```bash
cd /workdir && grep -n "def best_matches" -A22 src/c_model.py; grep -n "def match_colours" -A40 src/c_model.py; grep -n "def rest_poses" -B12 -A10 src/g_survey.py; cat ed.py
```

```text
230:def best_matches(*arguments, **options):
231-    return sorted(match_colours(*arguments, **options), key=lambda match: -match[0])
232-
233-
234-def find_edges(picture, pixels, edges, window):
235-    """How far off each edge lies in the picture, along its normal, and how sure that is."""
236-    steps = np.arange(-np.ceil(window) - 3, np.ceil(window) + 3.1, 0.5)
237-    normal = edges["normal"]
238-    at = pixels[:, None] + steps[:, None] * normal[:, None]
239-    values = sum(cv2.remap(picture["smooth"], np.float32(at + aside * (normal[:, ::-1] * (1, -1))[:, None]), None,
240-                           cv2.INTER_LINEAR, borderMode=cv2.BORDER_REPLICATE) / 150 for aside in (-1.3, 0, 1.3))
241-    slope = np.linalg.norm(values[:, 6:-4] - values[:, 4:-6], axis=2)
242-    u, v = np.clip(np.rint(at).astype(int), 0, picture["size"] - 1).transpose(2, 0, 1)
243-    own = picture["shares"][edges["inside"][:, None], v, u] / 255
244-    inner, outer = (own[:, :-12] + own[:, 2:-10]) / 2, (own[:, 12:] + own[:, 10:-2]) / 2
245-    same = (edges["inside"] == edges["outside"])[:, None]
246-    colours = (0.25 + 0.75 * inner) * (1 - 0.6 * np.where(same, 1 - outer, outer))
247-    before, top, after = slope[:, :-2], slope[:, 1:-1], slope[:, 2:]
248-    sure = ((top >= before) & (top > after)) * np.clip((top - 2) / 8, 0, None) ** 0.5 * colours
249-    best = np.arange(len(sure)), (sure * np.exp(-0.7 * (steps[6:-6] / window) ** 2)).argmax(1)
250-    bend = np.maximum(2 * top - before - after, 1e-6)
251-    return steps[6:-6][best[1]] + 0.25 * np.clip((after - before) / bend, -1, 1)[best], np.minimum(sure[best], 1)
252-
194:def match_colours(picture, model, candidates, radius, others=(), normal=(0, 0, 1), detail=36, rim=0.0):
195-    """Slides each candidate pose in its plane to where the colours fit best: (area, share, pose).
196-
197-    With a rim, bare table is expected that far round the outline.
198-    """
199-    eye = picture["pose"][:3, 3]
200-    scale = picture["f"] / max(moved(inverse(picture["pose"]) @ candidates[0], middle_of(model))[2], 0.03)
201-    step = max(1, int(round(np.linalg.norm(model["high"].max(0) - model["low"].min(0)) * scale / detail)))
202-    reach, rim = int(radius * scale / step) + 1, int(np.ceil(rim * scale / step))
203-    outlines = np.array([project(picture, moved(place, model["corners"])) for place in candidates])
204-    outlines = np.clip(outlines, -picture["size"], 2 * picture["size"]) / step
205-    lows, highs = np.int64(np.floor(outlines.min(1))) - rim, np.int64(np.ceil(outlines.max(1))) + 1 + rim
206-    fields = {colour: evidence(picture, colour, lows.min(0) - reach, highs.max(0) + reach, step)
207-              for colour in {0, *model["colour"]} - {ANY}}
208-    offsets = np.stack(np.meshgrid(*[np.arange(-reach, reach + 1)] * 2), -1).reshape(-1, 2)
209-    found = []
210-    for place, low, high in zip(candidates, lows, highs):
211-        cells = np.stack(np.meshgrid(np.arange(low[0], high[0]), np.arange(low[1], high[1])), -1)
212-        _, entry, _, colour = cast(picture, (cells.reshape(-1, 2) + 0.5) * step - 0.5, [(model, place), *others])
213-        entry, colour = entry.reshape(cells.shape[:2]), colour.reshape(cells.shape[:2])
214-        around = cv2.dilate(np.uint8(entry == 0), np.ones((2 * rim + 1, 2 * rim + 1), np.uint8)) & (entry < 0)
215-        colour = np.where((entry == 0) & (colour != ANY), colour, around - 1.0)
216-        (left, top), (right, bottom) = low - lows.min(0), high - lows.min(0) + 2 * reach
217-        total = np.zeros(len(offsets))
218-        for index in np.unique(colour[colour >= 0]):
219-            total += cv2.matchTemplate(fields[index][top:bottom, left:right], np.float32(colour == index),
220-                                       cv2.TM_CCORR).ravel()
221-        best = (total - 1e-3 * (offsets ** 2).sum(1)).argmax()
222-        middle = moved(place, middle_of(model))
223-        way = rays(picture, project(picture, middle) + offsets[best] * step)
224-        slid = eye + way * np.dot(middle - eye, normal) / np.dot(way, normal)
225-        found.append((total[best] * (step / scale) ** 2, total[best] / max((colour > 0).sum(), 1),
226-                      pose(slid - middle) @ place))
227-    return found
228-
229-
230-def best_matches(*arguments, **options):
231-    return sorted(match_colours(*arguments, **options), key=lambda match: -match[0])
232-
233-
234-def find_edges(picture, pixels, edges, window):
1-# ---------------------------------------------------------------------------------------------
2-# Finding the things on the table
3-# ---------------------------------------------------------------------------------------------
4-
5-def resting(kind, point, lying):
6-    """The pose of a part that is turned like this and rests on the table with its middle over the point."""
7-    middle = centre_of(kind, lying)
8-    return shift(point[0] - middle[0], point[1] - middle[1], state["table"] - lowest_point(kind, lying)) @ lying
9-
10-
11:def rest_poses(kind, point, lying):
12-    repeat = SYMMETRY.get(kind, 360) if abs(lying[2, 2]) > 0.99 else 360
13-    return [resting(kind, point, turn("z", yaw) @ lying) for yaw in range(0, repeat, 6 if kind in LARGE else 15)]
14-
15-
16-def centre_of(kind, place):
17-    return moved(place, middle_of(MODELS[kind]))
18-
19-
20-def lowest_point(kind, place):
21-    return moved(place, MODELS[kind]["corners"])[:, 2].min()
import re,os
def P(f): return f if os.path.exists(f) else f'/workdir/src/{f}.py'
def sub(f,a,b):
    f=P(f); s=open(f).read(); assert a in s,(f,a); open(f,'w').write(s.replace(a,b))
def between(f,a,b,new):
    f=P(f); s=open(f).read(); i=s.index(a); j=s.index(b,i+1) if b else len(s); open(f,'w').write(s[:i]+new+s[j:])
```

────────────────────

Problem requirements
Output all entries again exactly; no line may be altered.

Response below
```bash
cd /workdir && grep -n "def best_matches" -A22 src/c_model.py; grep -n "def match_colours" -A40 src/c_model.py; grep -n "def rest_poses" -B12 -A10 src/g_survey.py; cat ed.py
```

```text
230:def best_matches(*arguments, **options):
231-    return sorted(match_colours(*arguments, **options), key=lambda match: -match[0])
232-
233-
234-def find_edges(picture, pixels, edges, window):
235-    """How far off each edge lies in the picture, along its normal, and how sure that is."""
236-    steps = np.arange(-np.ceil(window) - 3, np.ceil(window) + 3.1, 0.5)
237-    normal = edges["normal"]
238-    at = pixels[:, None] + steps[:, None] * normal[:, None]
239-    values = sum(cv2.remap(picture["smooth"], np.float32(at + aside * (normal[:, ::-1] * (1, -1))[:, None]), None,
240-                           cv2.INTER_LINEAR, borderMode=cv2.BORDER_REPLICATE) / 150 for aside in (-1.3, 0, 1.3))
241-    slope = np.linalg.norm(values[:, 6:-4] - values[:, 4:-6], axis=2)
242-    u, v = np.clip(np.rint(at).astype(int), 0, picture["size"] - 1).transpose(2, 0, 1)
243-    own = picture["shares"][edges["inside"][:, None], v, u] / 255
244-    inner, outer = (own[:, :-12] + own[:, 2:-10]) / 2, (own[:, 12:] + own[:, 10:-2]) / 2
245-    same = (edges["inside"] == edges["outside"])[:, None]
246-    colours = (0.25 + 0.75 * inner) * (1 - 0.6 * np.where(same, 1 - outer, outer))
247-    before, top, after = slope[:, :-2], slope[:, 1:-1], slope[:, 2:]
248-    sure = ((top >= before) & (top > after)) * np.clip((top - 2) / 8, 0, None) ** 0.5 * colours
249-    best = np.arange(len(sure)), (sure * np.exp(-0.7 * (steps[6:-6] / window) ** 2)).argmax(1)
250-    bend = np.maximum(2 * top - before - after, 1e-6)
251-    return steps[6:-6][best[1]] + 0.25 * np.clip((after - before) / bend, -1, 1)[best], np.minimum(sure[best], 1)
252-
194:def match_colours(picture, model, candidates, radius, others=(), normal=(0, 0, 1), detail=36, rim=0.0):
195-    """Slides each candidate pose in its plane to where the colours fit best: (area, share, pose).
196-
197-    With a rim, bare table is expected that far round the outline.
198-    """
199-    eye = picture["pose"][:3, 3]
200-    scale = picture["f"] / max(moved(inverse(picture["pose"]) @ candidates[0], middle_of(model))[2], 0.03)
201-    step = max(1, int(round(np.linalg.norm(model["high"].max(0) - model["low"].min(0)) * scale / detail)))
202-    reach, rim = int(radius * scale / step) + 1, int(np.ceil(rim * scale / step))
203-    outlines = np.array([project(picture, moved(place, model["corners"])) for place in candidates])
204-    outlines = np.clip(outlines, -picture["size"], 2 * picture["size"]) / step
205-    lows, highs = np.int64(np.floor(outlines.min(1))) - rim, np.int64(np.ceil(outlines.max(1))) + 1 + rim
206-    fields = {colour: evidence(picture, colour, lows.min(0) - reach, highs.max(0) + reach, step)
207-              for colour in {0, *model["colour"]} - {ANY}}
208-    offsets = np.stack(np.meshgrid(*[np.arange(-reach, reach + 1)] * 2), -1).reshape(-1, 2)
209-    found = []
210-    for place, low, high in zip(candidates, lows, highs):
211-        cells = np.stack(np.meshgrid(np.arange(low[0], high[0]), np.arange(low[1], high[1])), -1)
212-        _, entry, _, colour = cast(picture, (cells.reshape(-1, 2) + 0.5) * step - 0.5, [(model, place), *others])
213-        entry, colour = entry.reshape(cells.shape[:2]), colour.reshape(cells.shape[:2])
214-        around = cv2.dilate(np.uint8(entry == 0), np.ones((2 * rim + 1, 2 * rim + 1), np.uint8)) & (entry < 0)
215-        colour = np.where((entry == 0) & (colour != ANY), colour, around - 1.0)
216-        (left, top), (right, bottom) = low - lows.min(0), high - lows.min(0) + 2 * reach
217-        total = np.zeros(len(offsets))
218-        for index in np.unique(colour[colour >= 0]):
219-            total += cv2.matchTemplate(fields[index][top:bottom, left:right], np.float32(colour == index),
220-                                       cv2.TM_CCORR).ravel()
221-        best = (total - 1e-3 * (offsets ** 2).sum(1)).argmax()
222-        middle = moved(place, middle_of(model))
223-        way = rays(picture, project(picture, middle) + offsets[best] * step)
224-        slid = eye + way * np.dot(middle - eye, normal) / np.dot(way, normal)
225-        found.append((total[best] * (step / scale) ** 2, total[best] / max((colour > 0).sum(), 1),
226-                      pose(slid - middle) @ place))
227-    return found
228-
229-
230-def best_matches(*arguments, **options):
231-    return sorted(match_colours(*arguments, **options), key=lambda match: -match[0])
232-
233-
234-def find_edges(picture, pixels, edges, window):
1-# ---------------------------------------------------------------------------------------------
2-# Finding the things on the table
3-# ---------------------------------------------------------------------------------------------
4-
5-def resting(kind, point, lying):
6-    """The pose of a part that is turned like this and rests on the table with its middle over the point."""
7-    middle = centre_of(kind, lying)
8-    return shift(point[0] - middle[0], point[1] - middle[1], state["table"] - lowest_point(kind, lying)) @ lying
9-
10-
11:def rest_poses(kind, point, lying):
12-    repeat = SYMMETRY.get(kind, 360) if abs(lying[2, 2]) > 0.99 else 360
13-    return [resting(kind, point, turn("z", yaw) @ lying) for yaw in range(0, repeat, 6 if kind in LARGE else 15)]
14-
15-
16-def centre_of(kind, place):
17-    return moved(place, middle_of(MODELS[kind]))
18-
19-
20-def lowest_point(kind, place):
21-    return moved(place, MODELS[kind]["corners"])[:, 2].min()
import re,os
def P(f): return f if os.path.exists(f) else f'/workdir/src/{f}.py'
def sub(f,a,b):
    f=P(f); s=open(f).read(); assert a in s,(f,a); open(f,'w').write(s.replace(a,b))
def between(f,a,b,new):
    f=P(f); s=open(f).read(); i=s.index(a); j=s.index(b,i+1) if b else len(s); open(f,'w').write(s[:i]+new+s[j:])
```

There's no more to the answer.